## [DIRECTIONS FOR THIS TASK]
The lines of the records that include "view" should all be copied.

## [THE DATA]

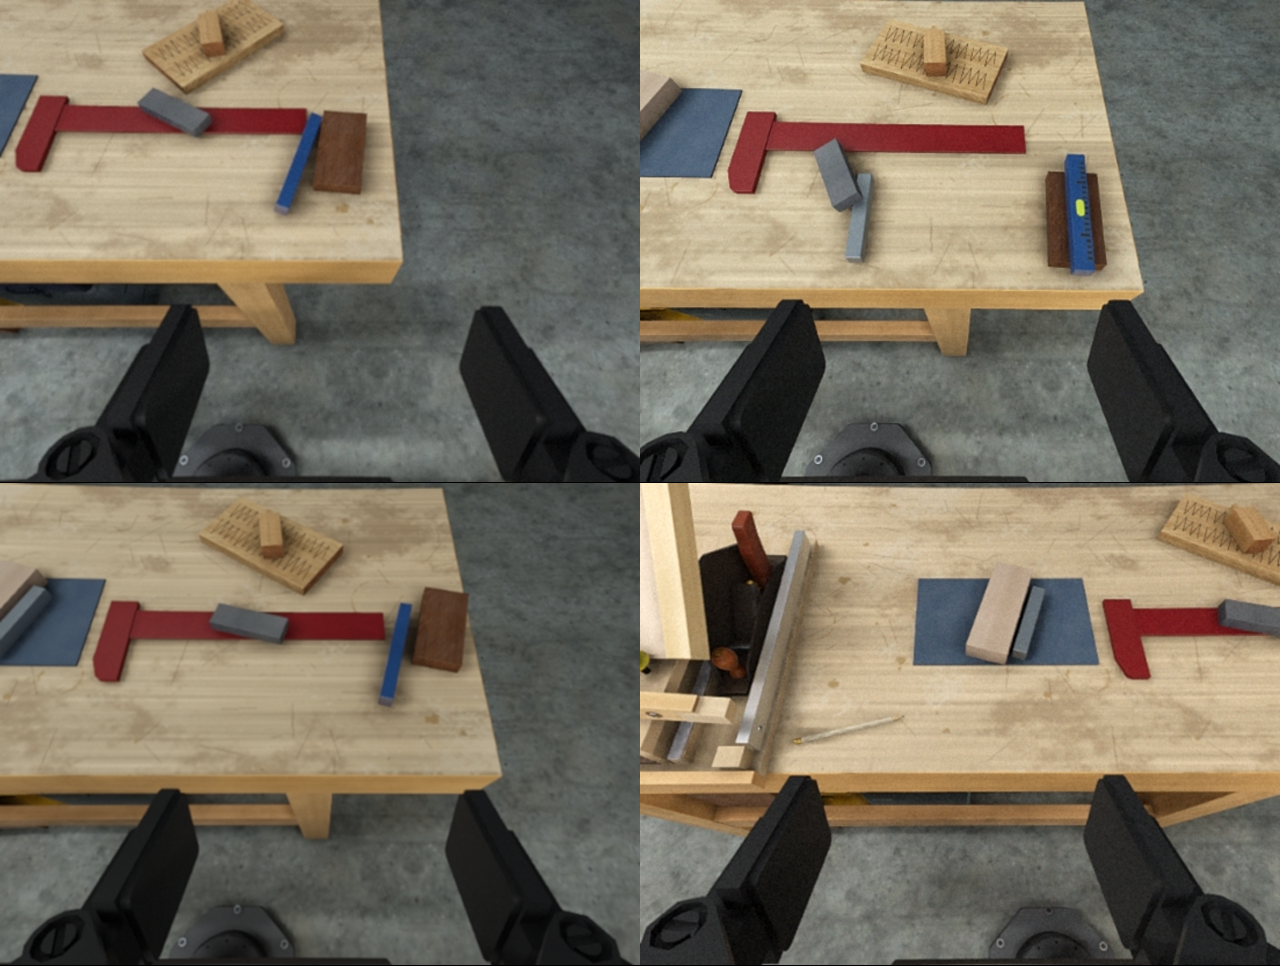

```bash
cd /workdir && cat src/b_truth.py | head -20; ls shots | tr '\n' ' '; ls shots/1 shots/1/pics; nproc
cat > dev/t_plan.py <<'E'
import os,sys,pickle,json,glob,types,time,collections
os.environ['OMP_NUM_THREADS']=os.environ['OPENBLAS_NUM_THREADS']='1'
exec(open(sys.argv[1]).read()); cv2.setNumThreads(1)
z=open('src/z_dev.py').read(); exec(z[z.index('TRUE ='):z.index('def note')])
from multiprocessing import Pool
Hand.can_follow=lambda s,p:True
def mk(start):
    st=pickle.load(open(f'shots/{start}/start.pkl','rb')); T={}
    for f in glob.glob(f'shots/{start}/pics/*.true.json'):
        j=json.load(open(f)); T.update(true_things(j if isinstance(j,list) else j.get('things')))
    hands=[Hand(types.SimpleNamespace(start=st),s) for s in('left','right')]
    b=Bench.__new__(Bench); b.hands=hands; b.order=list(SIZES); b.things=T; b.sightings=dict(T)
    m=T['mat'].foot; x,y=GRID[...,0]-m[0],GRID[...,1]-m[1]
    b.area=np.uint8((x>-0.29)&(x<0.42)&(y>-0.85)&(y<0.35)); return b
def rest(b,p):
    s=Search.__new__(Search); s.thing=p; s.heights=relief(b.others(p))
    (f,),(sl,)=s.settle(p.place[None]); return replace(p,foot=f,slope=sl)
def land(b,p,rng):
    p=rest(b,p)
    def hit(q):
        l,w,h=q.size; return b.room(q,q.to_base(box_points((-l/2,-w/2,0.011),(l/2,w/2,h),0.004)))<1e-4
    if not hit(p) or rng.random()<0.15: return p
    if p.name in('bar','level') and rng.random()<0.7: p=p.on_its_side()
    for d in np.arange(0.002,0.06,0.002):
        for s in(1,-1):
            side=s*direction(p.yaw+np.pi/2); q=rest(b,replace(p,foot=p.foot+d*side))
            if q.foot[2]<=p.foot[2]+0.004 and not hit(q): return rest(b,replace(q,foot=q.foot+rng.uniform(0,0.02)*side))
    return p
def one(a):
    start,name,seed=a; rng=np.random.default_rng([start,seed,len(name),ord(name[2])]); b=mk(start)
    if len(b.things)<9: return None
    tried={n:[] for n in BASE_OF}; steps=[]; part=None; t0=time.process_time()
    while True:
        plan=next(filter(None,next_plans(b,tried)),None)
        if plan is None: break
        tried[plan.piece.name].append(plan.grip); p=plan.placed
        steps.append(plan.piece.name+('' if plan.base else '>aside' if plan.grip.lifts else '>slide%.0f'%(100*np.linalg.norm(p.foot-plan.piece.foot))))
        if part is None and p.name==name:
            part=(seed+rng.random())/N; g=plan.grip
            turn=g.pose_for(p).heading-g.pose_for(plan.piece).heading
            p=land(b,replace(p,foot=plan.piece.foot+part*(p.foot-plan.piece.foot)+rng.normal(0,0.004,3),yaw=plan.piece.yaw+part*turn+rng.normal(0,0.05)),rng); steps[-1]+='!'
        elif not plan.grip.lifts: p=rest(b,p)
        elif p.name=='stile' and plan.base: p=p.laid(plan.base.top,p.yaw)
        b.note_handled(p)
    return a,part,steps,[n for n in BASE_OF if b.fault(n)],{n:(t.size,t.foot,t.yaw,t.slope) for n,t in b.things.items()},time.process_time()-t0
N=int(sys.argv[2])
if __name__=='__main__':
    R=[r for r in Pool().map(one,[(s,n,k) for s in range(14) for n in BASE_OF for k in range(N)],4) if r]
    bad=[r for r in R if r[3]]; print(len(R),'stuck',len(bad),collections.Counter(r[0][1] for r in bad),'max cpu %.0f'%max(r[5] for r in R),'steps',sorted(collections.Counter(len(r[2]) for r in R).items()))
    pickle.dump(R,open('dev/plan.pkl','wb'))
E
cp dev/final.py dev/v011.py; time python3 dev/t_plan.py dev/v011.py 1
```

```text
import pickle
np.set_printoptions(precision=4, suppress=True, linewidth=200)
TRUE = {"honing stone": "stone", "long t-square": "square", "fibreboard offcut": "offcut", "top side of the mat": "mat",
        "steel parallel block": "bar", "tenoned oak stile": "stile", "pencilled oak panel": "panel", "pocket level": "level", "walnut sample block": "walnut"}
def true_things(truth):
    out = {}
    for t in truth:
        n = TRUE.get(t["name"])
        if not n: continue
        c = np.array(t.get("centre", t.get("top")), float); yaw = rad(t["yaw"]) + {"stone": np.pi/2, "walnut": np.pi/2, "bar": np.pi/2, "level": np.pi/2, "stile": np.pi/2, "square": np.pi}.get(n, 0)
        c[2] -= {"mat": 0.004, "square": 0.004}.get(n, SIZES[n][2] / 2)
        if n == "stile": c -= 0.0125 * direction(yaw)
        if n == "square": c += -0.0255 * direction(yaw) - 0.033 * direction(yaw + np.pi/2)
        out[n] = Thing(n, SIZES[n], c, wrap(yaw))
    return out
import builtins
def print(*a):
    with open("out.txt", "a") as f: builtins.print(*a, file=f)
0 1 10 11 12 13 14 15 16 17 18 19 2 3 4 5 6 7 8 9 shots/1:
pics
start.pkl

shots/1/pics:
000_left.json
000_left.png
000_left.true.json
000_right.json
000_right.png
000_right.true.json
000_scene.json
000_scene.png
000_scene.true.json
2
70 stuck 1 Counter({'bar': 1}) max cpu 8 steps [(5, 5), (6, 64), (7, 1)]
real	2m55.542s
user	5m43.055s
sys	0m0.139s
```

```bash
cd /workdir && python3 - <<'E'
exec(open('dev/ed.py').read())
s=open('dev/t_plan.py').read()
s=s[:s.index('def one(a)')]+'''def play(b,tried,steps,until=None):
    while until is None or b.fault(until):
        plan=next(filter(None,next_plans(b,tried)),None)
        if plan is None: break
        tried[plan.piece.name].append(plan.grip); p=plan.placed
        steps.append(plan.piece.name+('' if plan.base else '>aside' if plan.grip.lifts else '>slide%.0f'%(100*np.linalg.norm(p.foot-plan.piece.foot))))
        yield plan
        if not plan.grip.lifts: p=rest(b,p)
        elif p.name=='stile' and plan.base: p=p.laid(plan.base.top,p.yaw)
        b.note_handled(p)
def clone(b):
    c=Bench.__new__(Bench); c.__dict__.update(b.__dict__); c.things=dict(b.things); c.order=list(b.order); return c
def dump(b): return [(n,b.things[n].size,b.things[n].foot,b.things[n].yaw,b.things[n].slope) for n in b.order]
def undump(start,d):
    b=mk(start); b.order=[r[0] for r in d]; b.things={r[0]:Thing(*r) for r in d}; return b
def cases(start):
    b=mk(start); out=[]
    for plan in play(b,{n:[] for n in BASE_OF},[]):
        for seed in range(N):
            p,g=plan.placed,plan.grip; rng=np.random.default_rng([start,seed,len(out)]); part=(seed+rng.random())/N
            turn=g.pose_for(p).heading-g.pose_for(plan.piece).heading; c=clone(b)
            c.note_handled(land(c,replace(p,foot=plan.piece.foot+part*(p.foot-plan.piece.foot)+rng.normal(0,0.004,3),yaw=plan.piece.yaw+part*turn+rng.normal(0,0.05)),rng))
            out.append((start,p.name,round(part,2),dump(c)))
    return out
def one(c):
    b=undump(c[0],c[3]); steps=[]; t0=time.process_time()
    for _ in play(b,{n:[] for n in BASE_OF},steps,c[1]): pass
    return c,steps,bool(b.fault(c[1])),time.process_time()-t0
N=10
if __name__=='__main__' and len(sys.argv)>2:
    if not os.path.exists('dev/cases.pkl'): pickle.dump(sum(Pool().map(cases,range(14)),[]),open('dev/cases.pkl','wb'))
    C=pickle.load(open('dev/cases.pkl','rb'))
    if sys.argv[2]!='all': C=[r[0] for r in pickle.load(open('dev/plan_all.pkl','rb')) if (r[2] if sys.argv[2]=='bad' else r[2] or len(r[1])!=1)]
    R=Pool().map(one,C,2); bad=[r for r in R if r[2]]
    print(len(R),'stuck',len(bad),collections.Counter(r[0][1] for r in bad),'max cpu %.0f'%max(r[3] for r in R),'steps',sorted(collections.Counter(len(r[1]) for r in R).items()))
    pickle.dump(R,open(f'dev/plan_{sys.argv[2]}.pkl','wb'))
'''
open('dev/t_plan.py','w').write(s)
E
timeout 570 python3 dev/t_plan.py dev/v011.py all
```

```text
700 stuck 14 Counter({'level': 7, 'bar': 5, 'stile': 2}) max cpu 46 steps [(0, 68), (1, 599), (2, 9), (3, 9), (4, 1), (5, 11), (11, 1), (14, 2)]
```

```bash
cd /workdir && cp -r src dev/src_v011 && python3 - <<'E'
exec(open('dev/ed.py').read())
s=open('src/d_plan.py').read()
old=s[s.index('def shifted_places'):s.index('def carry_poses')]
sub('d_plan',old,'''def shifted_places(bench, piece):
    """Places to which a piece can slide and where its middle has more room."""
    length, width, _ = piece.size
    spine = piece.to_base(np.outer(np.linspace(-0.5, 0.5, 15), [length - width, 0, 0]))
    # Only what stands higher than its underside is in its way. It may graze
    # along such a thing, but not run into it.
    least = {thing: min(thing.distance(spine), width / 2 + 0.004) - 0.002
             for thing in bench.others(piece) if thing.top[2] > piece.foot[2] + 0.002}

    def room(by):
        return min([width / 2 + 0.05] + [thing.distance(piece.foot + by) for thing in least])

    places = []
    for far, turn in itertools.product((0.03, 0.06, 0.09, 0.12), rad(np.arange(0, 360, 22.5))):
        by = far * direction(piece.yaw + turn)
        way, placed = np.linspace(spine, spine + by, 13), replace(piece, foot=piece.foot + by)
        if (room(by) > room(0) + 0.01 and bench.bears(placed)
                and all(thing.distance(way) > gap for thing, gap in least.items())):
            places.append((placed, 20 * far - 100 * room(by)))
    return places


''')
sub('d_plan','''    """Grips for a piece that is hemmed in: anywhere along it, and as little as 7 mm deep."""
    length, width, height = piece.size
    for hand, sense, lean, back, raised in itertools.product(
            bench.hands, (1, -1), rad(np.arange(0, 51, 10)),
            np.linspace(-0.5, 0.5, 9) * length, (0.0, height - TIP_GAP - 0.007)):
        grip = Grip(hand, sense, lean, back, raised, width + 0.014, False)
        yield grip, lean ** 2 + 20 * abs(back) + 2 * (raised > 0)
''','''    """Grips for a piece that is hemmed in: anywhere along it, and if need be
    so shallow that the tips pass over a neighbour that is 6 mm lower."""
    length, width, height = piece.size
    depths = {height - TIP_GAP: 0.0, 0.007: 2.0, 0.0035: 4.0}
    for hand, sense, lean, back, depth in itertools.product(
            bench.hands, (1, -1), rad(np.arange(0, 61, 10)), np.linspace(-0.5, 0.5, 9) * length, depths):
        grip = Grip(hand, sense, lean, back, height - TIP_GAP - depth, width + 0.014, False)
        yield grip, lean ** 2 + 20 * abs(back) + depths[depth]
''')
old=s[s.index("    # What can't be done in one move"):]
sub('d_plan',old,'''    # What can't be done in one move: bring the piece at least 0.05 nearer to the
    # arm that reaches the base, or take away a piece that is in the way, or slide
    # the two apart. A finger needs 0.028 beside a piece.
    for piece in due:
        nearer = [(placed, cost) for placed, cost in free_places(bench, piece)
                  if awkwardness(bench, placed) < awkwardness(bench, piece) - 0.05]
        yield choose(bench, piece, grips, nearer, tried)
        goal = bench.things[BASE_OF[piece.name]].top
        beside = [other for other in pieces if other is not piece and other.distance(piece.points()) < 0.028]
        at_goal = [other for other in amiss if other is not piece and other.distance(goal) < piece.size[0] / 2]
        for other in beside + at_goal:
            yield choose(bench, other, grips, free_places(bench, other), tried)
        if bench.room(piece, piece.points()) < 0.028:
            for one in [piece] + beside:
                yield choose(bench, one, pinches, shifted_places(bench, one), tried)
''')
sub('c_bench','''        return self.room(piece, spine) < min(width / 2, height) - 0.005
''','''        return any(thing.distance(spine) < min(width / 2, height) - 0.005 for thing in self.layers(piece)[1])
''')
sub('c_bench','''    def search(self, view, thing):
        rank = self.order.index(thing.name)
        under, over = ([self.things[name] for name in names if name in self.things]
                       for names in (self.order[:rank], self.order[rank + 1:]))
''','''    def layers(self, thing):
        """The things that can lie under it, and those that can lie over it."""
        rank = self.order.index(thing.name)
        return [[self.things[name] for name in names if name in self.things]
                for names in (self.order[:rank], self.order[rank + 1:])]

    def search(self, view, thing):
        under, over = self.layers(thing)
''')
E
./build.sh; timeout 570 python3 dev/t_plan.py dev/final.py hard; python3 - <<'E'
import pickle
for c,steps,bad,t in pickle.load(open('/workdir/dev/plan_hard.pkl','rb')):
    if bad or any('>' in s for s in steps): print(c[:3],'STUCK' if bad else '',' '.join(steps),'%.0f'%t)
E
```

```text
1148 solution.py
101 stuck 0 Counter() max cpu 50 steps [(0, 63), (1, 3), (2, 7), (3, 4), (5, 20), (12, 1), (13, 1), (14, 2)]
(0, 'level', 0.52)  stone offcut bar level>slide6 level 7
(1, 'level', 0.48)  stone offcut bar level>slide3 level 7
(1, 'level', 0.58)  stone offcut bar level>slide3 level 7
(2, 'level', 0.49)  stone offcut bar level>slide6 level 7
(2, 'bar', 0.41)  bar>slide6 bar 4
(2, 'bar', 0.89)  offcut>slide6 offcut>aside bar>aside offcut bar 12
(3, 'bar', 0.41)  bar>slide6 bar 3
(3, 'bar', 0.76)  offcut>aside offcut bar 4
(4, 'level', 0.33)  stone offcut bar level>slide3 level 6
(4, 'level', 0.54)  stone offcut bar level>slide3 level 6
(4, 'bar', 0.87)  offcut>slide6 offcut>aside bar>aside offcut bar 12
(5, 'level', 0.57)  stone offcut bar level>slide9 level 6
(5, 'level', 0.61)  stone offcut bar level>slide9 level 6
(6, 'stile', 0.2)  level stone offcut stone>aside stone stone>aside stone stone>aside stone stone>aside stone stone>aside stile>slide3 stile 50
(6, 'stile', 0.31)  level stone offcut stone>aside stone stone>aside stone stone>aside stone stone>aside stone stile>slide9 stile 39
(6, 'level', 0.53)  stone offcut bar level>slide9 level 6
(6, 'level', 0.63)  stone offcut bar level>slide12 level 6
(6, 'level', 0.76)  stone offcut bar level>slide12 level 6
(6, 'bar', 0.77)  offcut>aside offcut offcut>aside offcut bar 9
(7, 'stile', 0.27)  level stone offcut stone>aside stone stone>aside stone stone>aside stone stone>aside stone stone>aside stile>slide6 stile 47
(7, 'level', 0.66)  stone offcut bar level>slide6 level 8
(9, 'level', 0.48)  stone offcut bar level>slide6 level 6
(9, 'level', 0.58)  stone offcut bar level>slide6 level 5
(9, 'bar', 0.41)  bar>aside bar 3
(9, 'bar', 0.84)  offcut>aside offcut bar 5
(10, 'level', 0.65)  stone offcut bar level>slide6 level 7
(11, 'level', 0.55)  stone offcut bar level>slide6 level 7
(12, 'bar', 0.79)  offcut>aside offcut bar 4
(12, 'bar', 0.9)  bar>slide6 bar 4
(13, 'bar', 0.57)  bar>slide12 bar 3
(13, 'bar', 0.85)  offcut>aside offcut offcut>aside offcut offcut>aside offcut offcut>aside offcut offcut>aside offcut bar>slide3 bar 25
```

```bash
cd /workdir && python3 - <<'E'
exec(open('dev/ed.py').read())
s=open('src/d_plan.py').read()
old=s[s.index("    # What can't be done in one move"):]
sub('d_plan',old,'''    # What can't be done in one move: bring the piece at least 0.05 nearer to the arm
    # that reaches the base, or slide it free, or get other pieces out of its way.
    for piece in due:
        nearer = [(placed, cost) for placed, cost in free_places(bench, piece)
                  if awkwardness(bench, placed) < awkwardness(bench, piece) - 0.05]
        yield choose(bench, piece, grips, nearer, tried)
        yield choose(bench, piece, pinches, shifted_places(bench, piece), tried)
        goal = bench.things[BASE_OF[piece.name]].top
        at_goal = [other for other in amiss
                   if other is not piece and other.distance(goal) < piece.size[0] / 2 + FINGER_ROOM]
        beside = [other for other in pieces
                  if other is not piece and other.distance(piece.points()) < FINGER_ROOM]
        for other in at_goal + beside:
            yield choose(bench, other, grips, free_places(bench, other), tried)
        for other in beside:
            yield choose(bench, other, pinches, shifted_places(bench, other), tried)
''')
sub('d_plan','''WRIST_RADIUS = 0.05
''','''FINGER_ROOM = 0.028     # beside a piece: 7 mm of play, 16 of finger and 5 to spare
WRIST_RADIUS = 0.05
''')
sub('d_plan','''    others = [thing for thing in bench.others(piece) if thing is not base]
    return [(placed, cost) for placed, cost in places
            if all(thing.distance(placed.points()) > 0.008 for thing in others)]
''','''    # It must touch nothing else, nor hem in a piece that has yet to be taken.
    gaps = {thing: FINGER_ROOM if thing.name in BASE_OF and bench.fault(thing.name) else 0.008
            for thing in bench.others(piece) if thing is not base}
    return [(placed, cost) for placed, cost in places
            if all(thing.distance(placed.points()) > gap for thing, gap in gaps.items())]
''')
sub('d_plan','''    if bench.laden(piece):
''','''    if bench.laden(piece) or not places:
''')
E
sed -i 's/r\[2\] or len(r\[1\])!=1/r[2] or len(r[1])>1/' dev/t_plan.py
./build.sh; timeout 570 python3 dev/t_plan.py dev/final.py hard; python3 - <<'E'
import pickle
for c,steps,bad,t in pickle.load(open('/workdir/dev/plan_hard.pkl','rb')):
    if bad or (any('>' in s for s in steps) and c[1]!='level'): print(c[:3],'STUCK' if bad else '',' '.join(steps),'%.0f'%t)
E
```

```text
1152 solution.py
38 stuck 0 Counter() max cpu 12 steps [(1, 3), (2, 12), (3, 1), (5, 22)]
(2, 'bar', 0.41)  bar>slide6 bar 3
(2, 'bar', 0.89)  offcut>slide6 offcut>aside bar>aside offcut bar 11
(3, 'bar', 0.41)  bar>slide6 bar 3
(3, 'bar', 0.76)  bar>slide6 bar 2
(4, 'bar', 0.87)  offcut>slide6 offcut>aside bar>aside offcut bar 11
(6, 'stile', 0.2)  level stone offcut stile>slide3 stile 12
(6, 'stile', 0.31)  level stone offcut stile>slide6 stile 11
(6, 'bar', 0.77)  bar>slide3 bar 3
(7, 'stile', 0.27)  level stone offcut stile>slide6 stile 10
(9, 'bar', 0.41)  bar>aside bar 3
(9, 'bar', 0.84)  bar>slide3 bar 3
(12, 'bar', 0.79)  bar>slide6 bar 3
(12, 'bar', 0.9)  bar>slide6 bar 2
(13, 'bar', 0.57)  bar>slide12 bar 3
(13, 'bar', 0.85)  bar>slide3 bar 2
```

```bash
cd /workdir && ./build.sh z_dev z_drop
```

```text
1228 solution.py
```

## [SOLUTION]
sub('c_bench','''    def search(self, view, thing):
    def search(self, view, thing):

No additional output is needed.